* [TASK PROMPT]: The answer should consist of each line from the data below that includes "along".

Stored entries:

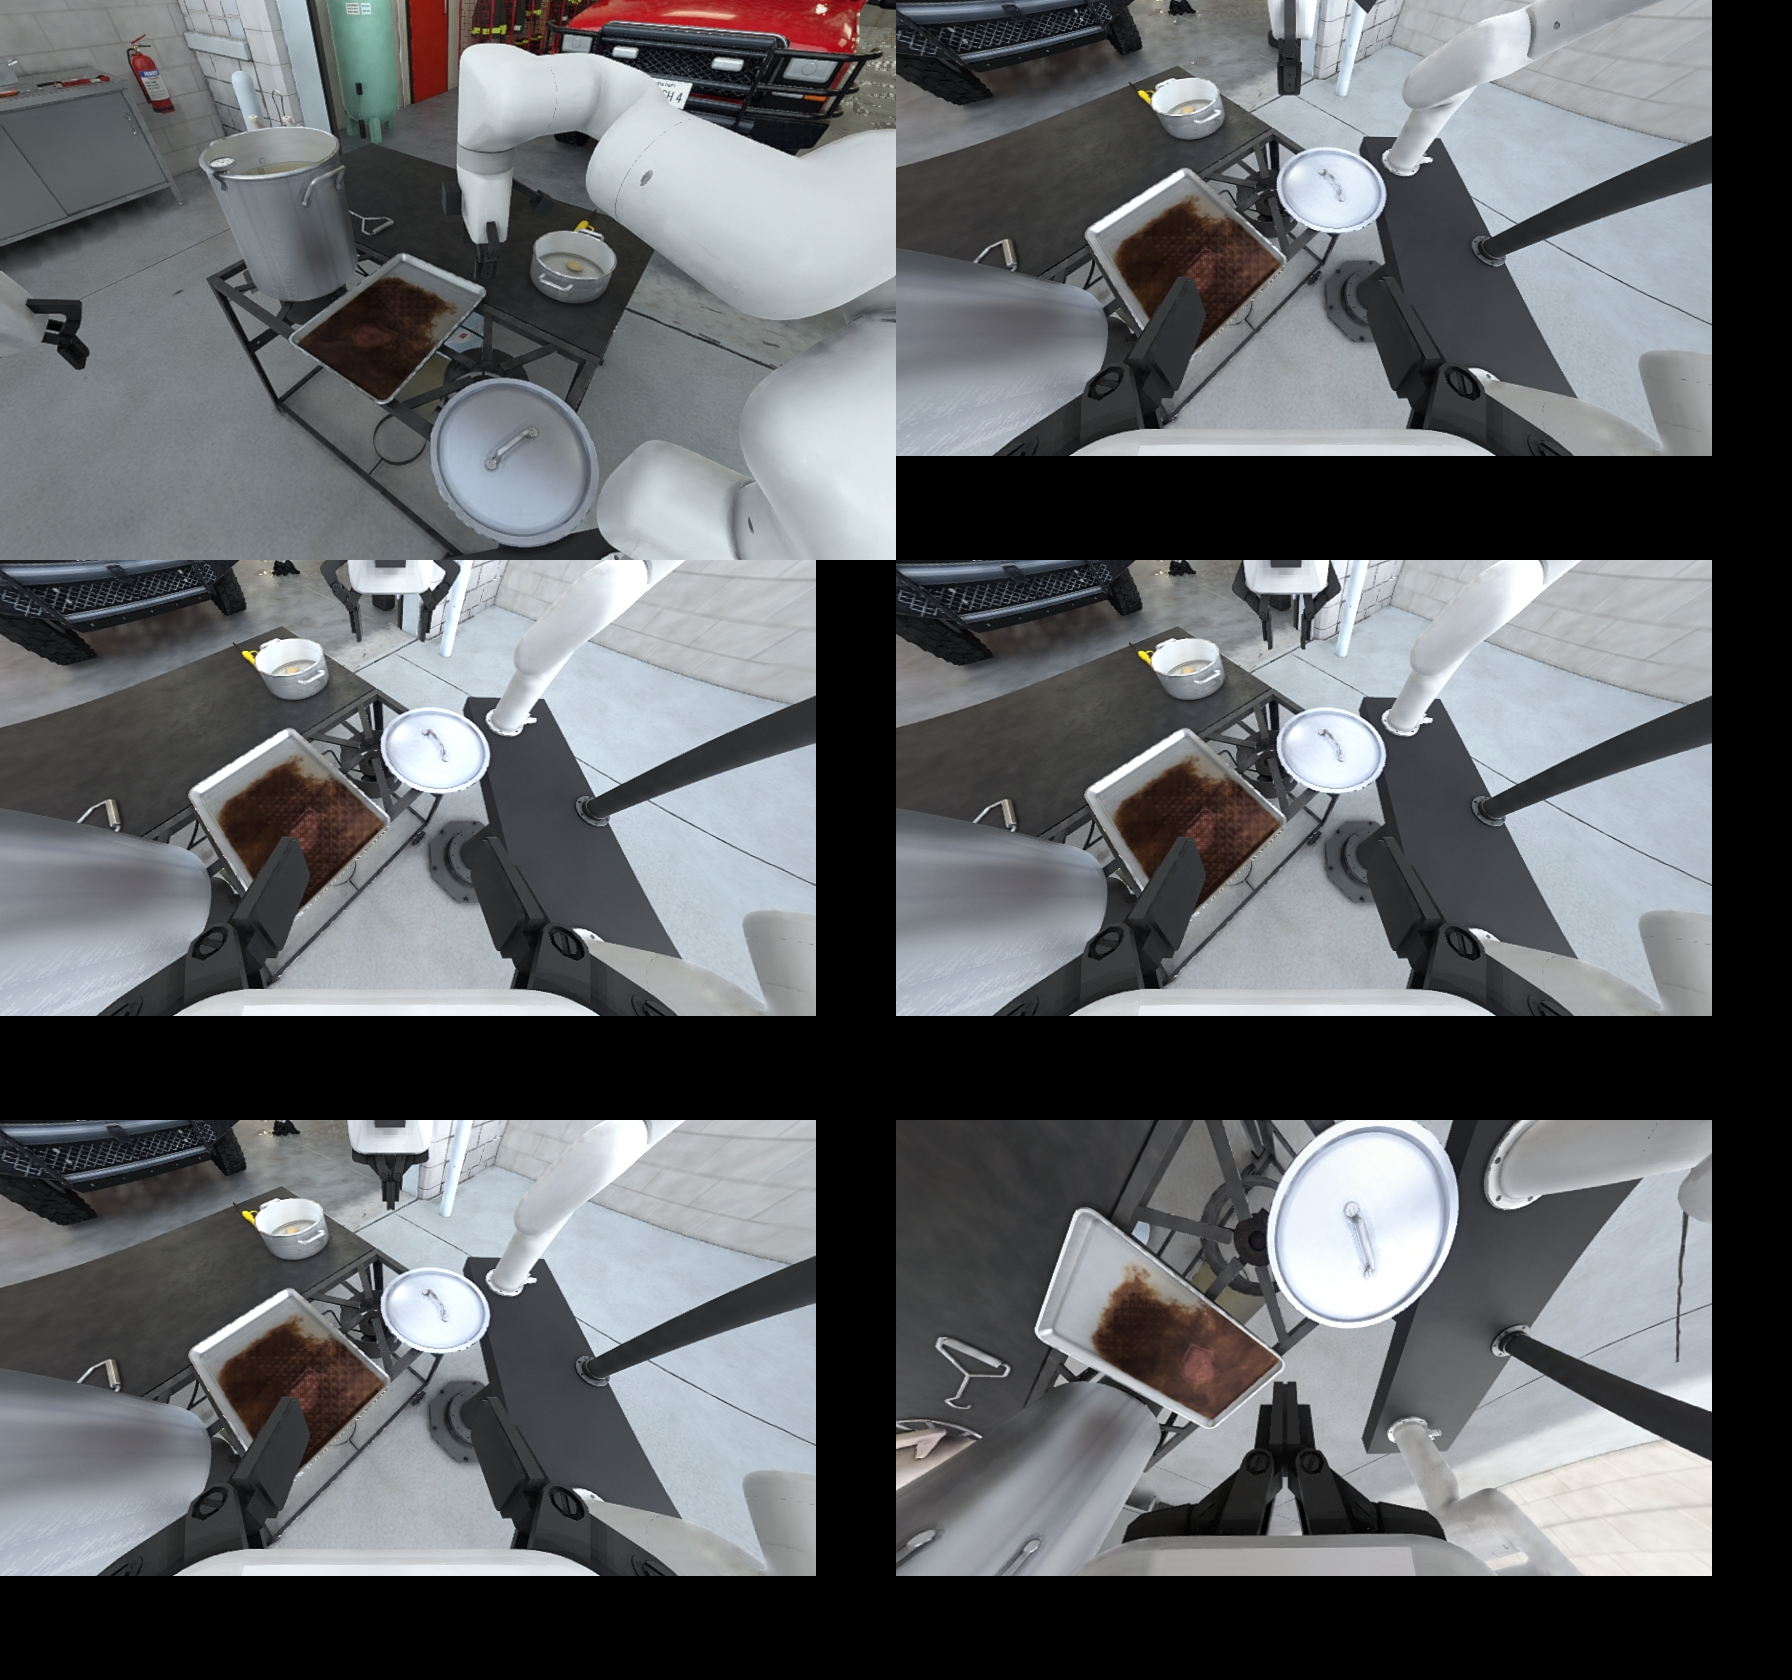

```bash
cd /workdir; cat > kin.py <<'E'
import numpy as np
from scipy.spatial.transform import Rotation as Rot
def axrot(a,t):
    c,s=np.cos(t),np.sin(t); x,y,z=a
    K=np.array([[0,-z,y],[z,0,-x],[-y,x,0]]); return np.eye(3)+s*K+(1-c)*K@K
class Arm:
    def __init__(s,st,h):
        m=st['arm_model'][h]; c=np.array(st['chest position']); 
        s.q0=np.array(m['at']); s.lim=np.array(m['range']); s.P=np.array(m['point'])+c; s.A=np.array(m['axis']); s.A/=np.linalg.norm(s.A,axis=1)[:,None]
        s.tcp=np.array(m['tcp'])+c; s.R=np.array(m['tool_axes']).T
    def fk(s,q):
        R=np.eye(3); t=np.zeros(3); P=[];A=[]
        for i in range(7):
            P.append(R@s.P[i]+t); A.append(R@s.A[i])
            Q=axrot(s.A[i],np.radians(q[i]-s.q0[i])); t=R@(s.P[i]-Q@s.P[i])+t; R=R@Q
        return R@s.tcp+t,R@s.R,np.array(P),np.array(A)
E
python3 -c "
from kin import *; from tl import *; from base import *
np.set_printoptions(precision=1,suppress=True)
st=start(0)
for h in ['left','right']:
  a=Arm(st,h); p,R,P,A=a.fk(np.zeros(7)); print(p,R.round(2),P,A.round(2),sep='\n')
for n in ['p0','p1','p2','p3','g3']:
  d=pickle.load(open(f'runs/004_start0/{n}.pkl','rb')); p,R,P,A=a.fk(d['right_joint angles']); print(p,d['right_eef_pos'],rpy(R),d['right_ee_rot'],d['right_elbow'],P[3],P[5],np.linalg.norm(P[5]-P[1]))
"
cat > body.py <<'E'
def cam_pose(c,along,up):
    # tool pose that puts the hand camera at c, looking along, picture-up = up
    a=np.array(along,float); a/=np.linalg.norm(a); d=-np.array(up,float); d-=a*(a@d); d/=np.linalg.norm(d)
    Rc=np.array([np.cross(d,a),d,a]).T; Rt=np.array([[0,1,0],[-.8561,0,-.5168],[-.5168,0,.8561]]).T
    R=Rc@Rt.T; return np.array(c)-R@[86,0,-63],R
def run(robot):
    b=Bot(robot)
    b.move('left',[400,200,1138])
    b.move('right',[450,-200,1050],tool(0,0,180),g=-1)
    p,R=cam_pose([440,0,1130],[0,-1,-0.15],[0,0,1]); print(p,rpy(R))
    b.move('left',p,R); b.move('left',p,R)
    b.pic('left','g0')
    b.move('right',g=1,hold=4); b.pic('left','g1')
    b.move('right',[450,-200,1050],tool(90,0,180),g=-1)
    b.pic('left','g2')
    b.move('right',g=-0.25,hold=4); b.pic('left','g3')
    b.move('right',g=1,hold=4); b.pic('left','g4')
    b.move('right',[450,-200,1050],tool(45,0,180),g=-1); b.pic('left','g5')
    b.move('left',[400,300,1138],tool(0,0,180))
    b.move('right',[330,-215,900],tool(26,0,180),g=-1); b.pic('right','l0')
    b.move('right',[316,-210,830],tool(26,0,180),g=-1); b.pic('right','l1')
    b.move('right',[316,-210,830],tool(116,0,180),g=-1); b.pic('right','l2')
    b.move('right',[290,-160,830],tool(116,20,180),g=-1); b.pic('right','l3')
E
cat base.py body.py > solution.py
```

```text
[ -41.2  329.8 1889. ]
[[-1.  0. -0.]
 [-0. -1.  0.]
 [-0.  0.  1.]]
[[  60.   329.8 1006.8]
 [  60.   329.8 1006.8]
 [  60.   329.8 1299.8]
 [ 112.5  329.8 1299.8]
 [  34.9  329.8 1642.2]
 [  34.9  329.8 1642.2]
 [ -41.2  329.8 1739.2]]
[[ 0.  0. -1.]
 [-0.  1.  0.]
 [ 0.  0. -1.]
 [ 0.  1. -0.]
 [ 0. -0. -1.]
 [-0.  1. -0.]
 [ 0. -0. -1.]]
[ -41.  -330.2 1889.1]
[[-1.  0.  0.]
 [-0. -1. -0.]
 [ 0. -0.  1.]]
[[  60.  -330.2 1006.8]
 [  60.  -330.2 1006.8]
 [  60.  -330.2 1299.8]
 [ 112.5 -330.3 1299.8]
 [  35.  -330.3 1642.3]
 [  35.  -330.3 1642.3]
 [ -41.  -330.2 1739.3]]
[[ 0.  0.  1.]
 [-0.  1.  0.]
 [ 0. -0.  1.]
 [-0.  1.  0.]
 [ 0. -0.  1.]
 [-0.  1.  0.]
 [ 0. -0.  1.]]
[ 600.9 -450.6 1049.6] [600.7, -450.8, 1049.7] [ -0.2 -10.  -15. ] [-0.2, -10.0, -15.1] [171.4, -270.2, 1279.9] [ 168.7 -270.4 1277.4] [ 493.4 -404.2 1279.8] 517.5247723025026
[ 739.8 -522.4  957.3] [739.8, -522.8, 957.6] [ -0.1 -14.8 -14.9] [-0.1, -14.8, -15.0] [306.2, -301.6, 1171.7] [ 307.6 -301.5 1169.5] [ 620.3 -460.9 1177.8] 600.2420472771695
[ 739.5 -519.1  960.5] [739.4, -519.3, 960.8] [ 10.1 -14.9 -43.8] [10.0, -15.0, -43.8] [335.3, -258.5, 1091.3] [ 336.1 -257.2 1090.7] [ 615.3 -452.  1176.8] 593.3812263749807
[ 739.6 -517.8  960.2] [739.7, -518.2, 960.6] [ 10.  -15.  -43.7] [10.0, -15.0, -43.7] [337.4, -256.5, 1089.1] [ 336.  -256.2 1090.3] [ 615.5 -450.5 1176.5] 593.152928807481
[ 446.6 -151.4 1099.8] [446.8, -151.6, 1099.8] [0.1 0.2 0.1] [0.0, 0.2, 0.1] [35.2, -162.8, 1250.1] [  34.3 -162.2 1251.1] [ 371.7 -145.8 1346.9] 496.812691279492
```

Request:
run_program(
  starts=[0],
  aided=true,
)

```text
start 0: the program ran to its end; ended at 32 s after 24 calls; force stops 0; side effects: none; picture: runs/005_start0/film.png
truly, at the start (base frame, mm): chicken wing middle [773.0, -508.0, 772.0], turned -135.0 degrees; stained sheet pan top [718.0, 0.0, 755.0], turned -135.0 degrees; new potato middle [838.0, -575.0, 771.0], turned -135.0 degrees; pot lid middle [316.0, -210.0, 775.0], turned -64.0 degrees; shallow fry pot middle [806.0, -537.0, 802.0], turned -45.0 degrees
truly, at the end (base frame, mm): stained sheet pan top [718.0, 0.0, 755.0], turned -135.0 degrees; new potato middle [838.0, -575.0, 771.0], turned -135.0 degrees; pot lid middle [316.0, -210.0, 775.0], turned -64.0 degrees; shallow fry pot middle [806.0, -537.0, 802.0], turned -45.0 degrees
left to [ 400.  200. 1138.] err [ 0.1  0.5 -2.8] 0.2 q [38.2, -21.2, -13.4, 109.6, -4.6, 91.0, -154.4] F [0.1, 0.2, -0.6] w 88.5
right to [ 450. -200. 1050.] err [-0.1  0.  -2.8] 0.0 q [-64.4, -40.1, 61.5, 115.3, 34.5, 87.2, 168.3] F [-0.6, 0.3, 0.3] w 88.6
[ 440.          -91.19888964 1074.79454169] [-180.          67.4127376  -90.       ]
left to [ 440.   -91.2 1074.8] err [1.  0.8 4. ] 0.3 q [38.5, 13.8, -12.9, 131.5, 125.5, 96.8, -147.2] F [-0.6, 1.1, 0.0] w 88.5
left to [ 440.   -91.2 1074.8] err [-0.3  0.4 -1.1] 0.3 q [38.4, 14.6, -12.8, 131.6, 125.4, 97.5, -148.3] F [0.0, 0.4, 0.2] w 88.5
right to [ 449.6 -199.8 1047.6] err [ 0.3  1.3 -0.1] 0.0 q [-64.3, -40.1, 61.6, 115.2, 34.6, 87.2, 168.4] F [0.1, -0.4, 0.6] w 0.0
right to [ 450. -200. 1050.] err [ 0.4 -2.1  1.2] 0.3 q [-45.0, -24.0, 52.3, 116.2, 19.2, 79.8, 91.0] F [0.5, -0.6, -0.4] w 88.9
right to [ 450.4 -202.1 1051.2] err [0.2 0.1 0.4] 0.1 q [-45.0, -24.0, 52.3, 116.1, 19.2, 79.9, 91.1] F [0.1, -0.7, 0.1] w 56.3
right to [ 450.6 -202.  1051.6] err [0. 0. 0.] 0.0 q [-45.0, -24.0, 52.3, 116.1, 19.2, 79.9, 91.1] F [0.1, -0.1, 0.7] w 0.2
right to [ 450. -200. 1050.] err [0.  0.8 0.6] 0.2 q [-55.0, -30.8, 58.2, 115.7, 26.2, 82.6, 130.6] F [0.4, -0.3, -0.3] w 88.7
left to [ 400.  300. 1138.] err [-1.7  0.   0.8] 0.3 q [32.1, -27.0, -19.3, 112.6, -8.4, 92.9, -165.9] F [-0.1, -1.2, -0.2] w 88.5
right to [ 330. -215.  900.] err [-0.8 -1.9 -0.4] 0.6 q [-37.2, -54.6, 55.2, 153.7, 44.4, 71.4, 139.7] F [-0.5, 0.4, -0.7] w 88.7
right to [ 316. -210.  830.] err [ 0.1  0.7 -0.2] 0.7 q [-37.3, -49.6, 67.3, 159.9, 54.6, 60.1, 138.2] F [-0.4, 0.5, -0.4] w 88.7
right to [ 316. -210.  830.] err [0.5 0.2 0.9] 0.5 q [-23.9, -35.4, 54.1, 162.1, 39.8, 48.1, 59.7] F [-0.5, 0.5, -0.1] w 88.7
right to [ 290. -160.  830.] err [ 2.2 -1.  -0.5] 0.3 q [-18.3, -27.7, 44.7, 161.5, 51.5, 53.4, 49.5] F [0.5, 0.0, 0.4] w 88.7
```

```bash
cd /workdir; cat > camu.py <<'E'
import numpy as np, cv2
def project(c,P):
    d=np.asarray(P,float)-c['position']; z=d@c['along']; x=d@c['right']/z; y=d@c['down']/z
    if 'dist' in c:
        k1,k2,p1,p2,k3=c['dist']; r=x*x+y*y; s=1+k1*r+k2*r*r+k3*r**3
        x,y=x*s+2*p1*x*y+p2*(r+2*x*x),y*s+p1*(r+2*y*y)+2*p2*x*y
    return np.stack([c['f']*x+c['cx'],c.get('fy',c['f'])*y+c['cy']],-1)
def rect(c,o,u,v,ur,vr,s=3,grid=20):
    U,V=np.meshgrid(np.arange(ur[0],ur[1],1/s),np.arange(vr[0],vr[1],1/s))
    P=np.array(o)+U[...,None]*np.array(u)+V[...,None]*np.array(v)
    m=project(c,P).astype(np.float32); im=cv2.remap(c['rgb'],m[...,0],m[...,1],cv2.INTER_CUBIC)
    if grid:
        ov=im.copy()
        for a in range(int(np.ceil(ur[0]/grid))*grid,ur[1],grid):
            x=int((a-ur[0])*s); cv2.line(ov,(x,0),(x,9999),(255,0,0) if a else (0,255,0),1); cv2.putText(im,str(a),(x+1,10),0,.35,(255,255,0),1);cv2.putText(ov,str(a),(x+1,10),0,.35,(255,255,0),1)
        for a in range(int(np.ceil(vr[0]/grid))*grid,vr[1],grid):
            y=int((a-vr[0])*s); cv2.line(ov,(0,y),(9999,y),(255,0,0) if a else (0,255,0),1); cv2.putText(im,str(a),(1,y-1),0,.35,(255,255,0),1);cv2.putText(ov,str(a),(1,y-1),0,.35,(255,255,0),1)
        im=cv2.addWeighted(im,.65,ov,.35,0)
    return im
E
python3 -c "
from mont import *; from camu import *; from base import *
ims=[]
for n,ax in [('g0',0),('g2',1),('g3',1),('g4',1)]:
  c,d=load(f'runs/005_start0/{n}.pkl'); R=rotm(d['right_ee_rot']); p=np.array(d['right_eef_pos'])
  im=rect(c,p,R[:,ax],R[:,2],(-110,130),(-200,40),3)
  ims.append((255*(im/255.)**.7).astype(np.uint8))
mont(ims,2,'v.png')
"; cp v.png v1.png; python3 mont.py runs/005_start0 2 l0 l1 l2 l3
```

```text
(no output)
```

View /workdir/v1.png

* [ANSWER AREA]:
def cam_pose(c,along,up):
    # tool pose that puts the hand camera at c, looking along, picture-up = up
    a=np.array(along,float); a/=np.linalg.norm(a); d=-np.array(up,float); d-=a*(a@d); d/=np.linalg.norm(d)
    d=np.asarray(P,float)-c['position']; z=d@c['along']; x=d@c['right']/z; y=d@c['down']/z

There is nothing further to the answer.